Herder Korrespondenz
Monatshefte für Gesellschaft und Religion - 09/2010

Keine Universität ohne Theologie
Die Empfehlungen des Wissenschaftsrates fordern heraus

Von Magnus Striet


Im Frühjahr hat der Wissenschaftsrat seine "Empfehlungen zur Weiterentwicklung von Theologien und religionsbezogenen Wissenschaften" vorgelegt. Darin wird nichts weniger behauptet, als dass die Universitäten ein genuines, also begründbares wissenschaftliches Interesse an der akademischen Selbstreflexion religiöser Überlieferungen haben. Aber nicht nur die notorischen Gegner jeder akademischen Theologie reagierten bislang mit merkwürdigem Stillschweigen.
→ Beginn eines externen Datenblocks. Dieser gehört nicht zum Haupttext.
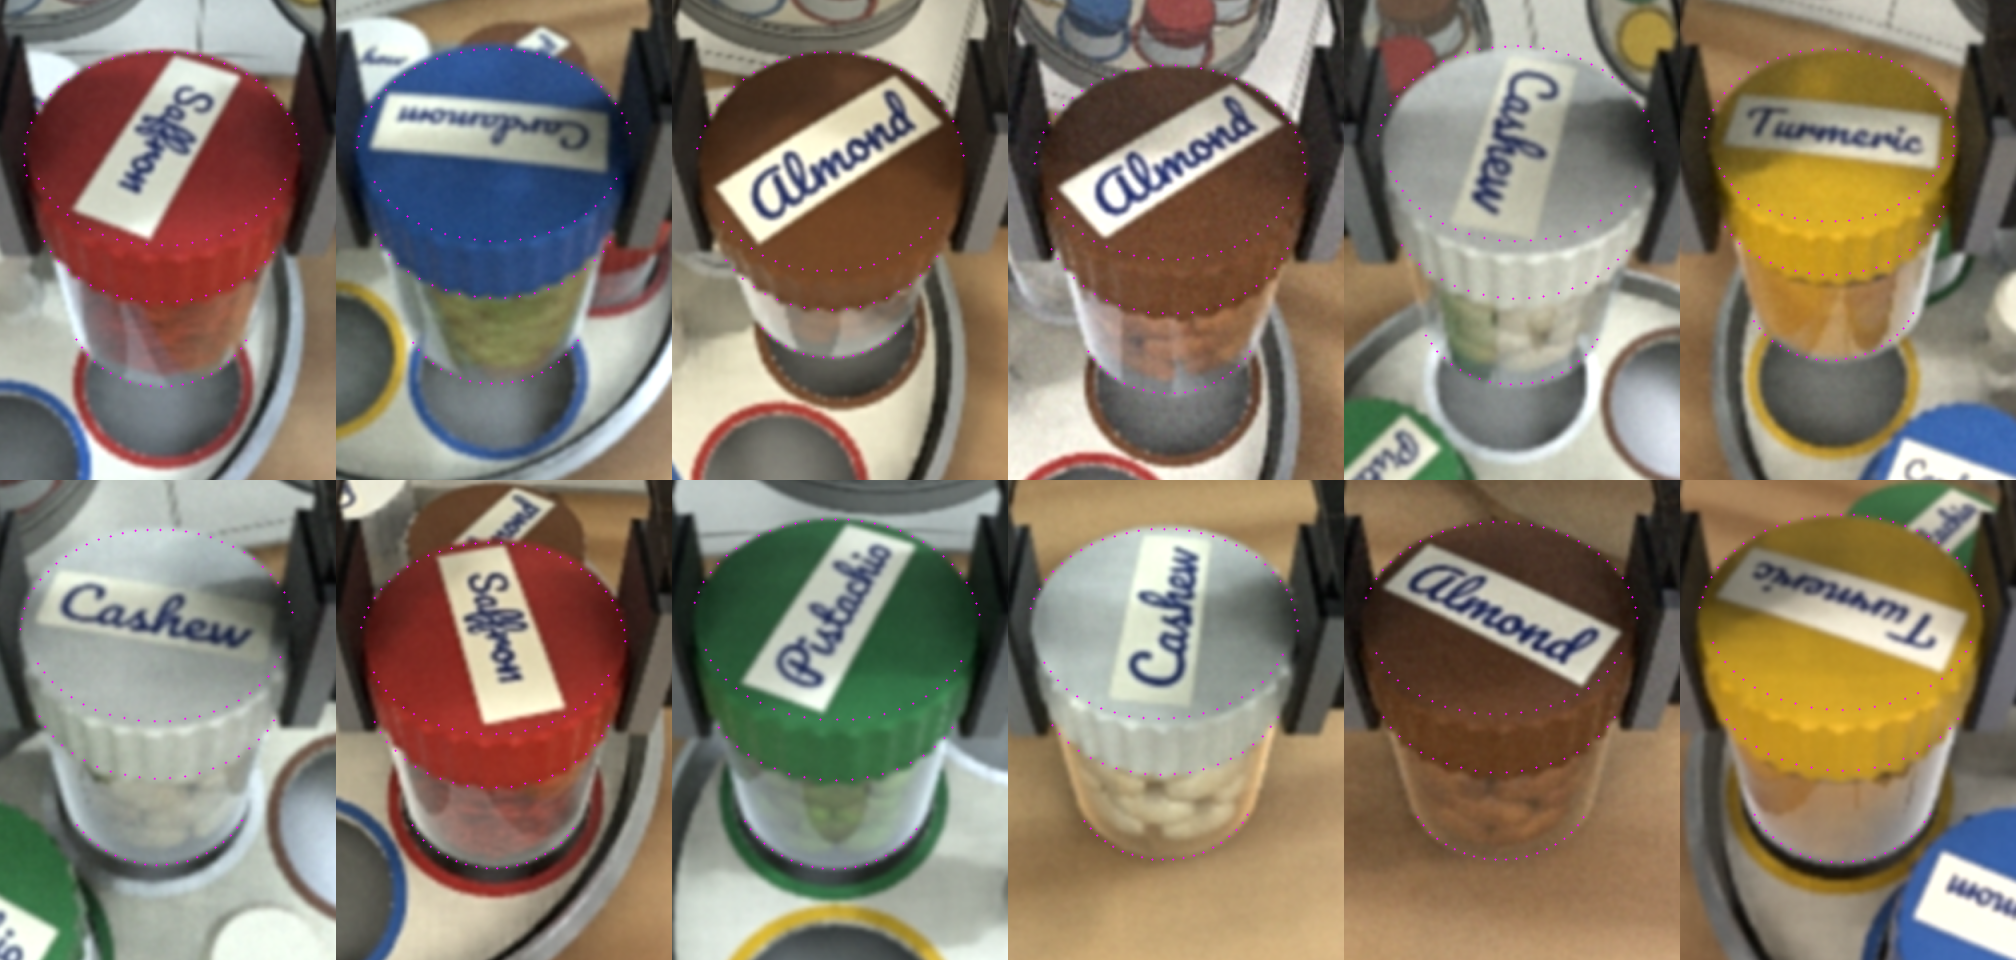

Die "Empfehlungen zur Weiterentwicklung von Theologien und religionsbezogenen Wissenschaften an deutschen Hochschulen" des Wissenschaftsrates haben im Frühjahr 2010 ein intensives mediales Echo ausgelöst (vgl. HK, März 2010, 117 ff). Es kann nicht überraschen, dass vor allem die Empfehlung, neben den etablierten anderen konfessionsgebundenen Theologien nun auch konfessionsgebundene "Islamische Studien" im deutschen Universitätssystem zu verankern, für Aufsehen sorgte (www.wissenschaftsrat.de/download/archiv/9678-10.pdf). Diese ausdrückliche Empfehlung hängt zweifelsohne auch mit der wachsenden gesellschaftlichen Bedeutung des Islam in den westlich orientierten Gesellschaften zusammen. Der Wissenschaftsrat reagiert mit seiner Empfehlung auf ein gesellschaftliches und politisches ist dies evident, aber auch die Forschungen in anderen Wissensbereichen verlaufen keineswegs interessenfrei. Weil dies so ist, bleibt Wissenschaft und damit das Wissenschaftssystem umso mehr zu kritischer Selbstreflexion des eigenen Tuns aufgerufen. Gerade deshalb ist es interessant, dass die Empfehlungen ein grundsätzliches akademisches Interesse des Wissenschaftssystems an den Theologien formulieren (vgl. HK, Mai 2010, 240 ff.).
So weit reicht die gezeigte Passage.